NJ Lawmaker Launches Petition Against FAA Airspace Redesign

State Sen. Kevin O’Toole

TRENTON — New Jersey Senator Kevin O’Toole has launched an online petition to protest the Federal Aviation Administration’s (FAA) proposal to reroute hundreds of planes leaving John F. Kennedy International Airport each day over New Jersey’s northern counties as part of a plan to reduce airport delays.

“Families living in North Jersey shouldn’t have to suffer greatly increased noise and air pollution just to shave a few minutes from flights leaving JFK,” said O’Toole (R-Bergen). “The quality of life of millions of New Jersey families will suffer if the FAA’s plan takes effect.”


“To protect the quality of life of the residents of North Jersey, I’ve launched an online petition to demonstrate to our congressional representatives and the FAA the depth of opposition to the airspace redesign plan that could take effect next year,” added O’Toole.

The senator is working with members of the New Jersey Coalition Against Aircraft Noise (NJCAAN) to oppose the FAA plan to reroute planes taking off from Kennedy Airport over Bergen, Essex, Passaic, Morris and Union counties. Currently, many of those flights are directed over the Atlantic Ocean and north to Connecticut.

According to the NJCAAN, the FAA’s new flight patterns will also have an impact on Newark Liberty Airport departures, sending more planes over residential areas.

O’Toole’s petition to stop the FAA’s redesign of the region’s airspace is located at http://otoole.senatenj.com/faa.

The petition page includes links to information about the movement as well as features to comment on and share the petition on social media websites, including Facebook and Twitter.

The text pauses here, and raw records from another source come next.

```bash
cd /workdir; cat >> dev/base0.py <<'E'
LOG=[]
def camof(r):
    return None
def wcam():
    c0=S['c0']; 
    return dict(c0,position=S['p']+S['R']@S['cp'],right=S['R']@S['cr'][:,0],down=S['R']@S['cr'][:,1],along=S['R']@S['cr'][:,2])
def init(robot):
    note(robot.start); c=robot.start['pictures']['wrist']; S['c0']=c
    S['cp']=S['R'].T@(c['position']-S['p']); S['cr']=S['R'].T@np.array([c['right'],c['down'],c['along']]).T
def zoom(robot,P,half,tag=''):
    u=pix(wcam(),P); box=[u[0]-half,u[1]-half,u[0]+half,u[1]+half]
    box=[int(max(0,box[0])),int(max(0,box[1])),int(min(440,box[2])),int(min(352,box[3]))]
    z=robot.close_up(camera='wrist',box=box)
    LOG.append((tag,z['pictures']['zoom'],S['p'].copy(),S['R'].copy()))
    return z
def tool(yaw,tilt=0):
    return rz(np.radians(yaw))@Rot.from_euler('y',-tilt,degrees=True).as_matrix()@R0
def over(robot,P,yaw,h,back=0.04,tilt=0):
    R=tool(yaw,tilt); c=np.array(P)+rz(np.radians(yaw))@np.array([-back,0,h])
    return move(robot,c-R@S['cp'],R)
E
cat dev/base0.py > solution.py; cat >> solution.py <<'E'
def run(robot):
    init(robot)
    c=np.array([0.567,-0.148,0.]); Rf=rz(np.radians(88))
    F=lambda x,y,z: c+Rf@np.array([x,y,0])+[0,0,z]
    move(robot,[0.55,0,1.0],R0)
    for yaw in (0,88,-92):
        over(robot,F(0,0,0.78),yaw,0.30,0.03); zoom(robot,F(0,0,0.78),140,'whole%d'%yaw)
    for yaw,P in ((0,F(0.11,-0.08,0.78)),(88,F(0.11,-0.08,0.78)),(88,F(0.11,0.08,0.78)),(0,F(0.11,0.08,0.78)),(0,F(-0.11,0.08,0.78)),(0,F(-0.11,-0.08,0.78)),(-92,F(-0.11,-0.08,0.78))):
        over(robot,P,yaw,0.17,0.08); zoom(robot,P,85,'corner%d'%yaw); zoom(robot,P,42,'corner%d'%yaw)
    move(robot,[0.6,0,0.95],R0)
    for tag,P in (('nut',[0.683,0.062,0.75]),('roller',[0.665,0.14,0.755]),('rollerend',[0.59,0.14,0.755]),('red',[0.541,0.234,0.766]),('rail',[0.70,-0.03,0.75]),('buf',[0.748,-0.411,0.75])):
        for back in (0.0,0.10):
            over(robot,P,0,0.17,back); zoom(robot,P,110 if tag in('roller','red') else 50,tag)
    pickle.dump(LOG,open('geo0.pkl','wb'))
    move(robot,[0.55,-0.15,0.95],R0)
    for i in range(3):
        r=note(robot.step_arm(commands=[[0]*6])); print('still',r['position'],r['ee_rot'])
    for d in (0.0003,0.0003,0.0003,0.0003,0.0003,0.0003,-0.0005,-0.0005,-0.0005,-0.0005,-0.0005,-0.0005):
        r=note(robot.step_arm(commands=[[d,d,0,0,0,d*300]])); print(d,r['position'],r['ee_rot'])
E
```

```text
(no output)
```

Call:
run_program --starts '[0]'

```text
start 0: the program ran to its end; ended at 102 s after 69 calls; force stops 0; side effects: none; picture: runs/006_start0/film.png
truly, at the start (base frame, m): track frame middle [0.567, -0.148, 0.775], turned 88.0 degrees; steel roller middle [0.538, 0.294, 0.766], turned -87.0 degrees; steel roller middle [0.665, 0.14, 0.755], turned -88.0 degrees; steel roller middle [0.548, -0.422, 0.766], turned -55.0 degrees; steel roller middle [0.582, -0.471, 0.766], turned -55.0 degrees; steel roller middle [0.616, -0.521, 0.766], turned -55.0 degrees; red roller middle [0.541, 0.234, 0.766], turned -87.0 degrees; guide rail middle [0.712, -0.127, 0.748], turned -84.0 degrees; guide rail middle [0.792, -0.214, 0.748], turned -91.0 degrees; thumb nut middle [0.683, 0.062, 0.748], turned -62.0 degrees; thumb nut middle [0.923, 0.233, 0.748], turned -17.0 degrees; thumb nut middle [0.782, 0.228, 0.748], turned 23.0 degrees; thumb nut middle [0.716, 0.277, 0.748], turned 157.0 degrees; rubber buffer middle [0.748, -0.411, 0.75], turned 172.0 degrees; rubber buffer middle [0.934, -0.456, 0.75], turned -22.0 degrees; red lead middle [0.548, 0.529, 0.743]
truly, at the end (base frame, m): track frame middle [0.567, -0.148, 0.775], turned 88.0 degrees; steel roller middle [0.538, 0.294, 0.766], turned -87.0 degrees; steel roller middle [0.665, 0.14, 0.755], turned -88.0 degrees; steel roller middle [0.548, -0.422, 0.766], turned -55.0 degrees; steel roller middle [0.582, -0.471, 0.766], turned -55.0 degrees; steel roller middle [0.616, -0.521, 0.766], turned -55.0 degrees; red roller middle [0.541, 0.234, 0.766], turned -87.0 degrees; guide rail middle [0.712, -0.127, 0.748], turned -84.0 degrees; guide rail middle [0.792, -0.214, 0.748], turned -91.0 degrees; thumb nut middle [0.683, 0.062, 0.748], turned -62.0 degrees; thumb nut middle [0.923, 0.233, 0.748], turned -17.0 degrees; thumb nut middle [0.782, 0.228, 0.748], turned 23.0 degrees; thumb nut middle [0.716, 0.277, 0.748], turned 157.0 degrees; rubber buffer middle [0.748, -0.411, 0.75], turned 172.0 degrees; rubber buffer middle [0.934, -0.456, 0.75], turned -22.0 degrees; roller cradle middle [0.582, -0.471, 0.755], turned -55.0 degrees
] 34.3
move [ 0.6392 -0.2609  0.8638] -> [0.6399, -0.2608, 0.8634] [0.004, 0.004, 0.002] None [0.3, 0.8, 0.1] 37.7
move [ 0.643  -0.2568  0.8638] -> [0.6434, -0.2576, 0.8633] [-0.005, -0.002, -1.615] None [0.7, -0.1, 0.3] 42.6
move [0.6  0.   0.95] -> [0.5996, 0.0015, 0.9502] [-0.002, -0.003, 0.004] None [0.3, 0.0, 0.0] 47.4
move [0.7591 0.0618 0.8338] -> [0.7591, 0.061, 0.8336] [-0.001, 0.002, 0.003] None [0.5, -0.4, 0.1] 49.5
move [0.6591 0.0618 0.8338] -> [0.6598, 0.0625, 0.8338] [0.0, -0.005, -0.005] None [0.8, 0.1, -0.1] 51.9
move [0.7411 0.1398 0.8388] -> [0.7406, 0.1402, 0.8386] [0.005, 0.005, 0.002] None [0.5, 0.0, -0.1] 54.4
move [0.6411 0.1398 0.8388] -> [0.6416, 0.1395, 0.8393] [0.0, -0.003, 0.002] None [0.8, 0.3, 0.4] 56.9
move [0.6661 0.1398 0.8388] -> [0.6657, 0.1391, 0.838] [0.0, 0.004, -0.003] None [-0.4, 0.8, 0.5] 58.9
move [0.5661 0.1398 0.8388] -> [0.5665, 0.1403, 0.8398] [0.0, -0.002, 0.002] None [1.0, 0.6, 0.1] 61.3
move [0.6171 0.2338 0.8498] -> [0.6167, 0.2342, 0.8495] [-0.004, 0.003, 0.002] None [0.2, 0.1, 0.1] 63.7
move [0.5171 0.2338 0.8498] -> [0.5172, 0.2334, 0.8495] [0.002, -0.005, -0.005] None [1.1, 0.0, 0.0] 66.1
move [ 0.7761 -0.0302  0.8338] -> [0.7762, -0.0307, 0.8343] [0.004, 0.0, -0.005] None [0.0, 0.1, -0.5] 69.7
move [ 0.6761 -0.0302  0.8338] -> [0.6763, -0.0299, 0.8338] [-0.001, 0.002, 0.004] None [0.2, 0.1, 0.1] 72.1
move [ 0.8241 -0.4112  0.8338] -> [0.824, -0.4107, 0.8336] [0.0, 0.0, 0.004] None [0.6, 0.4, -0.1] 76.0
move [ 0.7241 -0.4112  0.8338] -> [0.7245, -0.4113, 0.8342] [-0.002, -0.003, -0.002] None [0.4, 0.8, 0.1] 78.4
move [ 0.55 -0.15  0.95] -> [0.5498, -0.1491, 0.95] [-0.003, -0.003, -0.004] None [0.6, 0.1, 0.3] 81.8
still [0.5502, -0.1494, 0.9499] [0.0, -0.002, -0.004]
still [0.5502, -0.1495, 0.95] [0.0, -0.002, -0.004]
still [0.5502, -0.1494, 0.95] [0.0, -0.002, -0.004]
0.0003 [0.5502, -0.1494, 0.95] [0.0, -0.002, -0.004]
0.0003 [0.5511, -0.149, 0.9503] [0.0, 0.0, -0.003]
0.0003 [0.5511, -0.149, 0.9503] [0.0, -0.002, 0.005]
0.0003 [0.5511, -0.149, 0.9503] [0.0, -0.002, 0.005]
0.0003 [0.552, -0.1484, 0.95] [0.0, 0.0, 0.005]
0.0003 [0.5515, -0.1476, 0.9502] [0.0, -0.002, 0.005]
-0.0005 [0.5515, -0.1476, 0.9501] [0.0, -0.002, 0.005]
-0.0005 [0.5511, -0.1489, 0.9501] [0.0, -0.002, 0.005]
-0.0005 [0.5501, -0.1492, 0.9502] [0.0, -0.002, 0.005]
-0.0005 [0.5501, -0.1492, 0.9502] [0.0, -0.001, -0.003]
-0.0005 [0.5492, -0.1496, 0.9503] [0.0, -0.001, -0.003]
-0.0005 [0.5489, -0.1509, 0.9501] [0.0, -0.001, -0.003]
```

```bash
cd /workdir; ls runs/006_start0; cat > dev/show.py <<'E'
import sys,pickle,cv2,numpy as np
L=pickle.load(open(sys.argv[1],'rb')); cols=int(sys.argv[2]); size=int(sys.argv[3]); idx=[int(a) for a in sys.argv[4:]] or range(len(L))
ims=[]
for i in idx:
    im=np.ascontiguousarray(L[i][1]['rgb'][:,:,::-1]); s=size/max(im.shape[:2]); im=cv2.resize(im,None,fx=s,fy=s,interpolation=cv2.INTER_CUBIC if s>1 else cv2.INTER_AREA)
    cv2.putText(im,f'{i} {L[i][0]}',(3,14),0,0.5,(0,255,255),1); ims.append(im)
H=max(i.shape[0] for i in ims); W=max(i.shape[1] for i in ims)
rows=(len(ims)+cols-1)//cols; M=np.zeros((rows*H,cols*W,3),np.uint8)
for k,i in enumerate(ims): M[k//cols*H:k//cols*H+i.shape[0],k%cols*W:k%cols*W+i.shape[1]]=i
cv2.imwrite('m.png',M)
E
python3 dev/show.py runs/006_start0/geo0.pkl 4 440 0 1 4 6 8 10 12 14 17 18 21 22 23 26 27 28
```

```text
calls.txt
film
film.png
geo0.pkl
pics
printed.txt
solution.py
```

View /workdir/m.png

“While I understand that the FAA is attempting to decrease the inconvenience of airport delays for travelers, I do not accept that the trade off has to be a degradation of the quality of life for North Jersey residents,” said O’Toole. “Our hard-working families should not be jolted out of their sleep by the roar of a jet engine at 3 a.m. just so an airline can meet its on-time performance schedule.”